In this notebook, I’m also using OpenAI API and gpt-5.1 as the underlying LLM to answer the 3 questions asked. This RAG implementation produces the following answers to the questions:
USER_QUERY: How much did cash and cash equivalents increase from Dec 31, 2024 to Sep 30, 2025?
ANSWER: $225,751 thousand. This is the net increase in cash, cash equivalents and restricted cash shown for the nine months ended September 30, 2025.
USER_QUERY: What is Provision for (benefit from) income taxes in 2025?
ANSWER: N/A
USER_QUERY: Explain why Net Income is $292.2M in Q3 2025 — what portion is one-time?
ANSWER: Net income of $292.2M in Q3 2025 includes a one-time income tax benefit of $222.7M from releasing the valuation allowance on deferred tax assets, so only about $69.5M is from recurring operations.

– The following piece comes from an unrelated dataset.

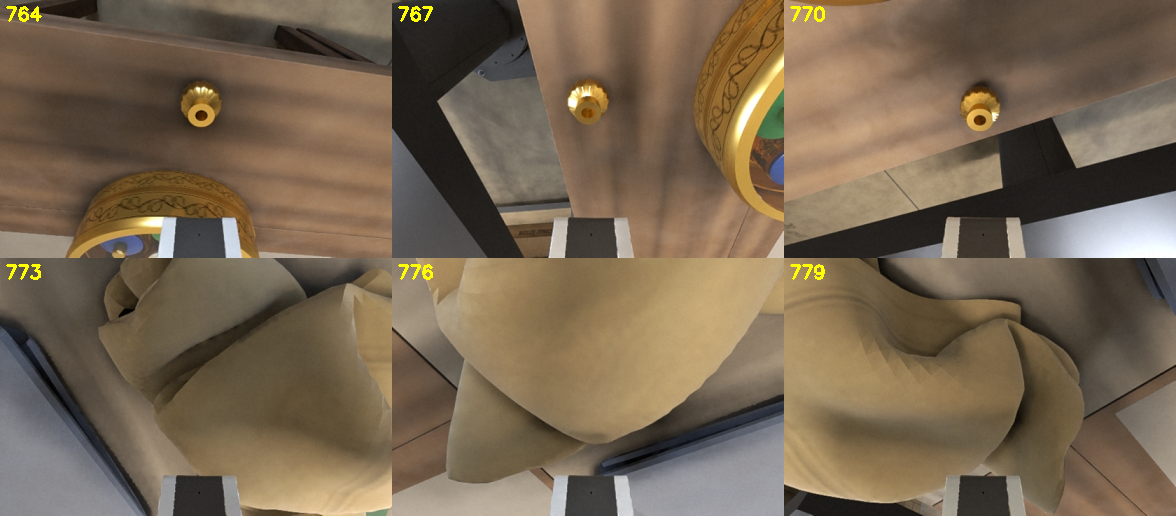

This is because the company explicitly discloses that the $222.7M tax benefit is a one-time item recorded in the quarter, inflating GAAP net income for Q3 2025.
As can be seen from the answers, while questions 1 and 3 are answered correctly – in fact, the answer to question is 3 is even more accurate than the one produced by the agent (because it was not found in the tables, but rather in the text portions of the statement) – the answer to question 2 is simply given as N/A (not found). While the agentic approach insists that the one-time tax benefit is $245.746M (for question 3) as that’s the only number that can be found in the tables, a more accurate answer (in true accounting terms) is $222.7M, which is stressed in other parts of the statement.
We can thus conclude that even though an agentic approach to this problem is seemingly more superior than an traditional RAG, it cannot completely replace a RAG system knowing that some of the answers might not be embedded in tabular parts of the statement, but rather in the free texts. Therefore, a more comprehensive solution should be an intelligent hybrid approach of both agents and RAG such that all kinds of answers can be potentially retrieved.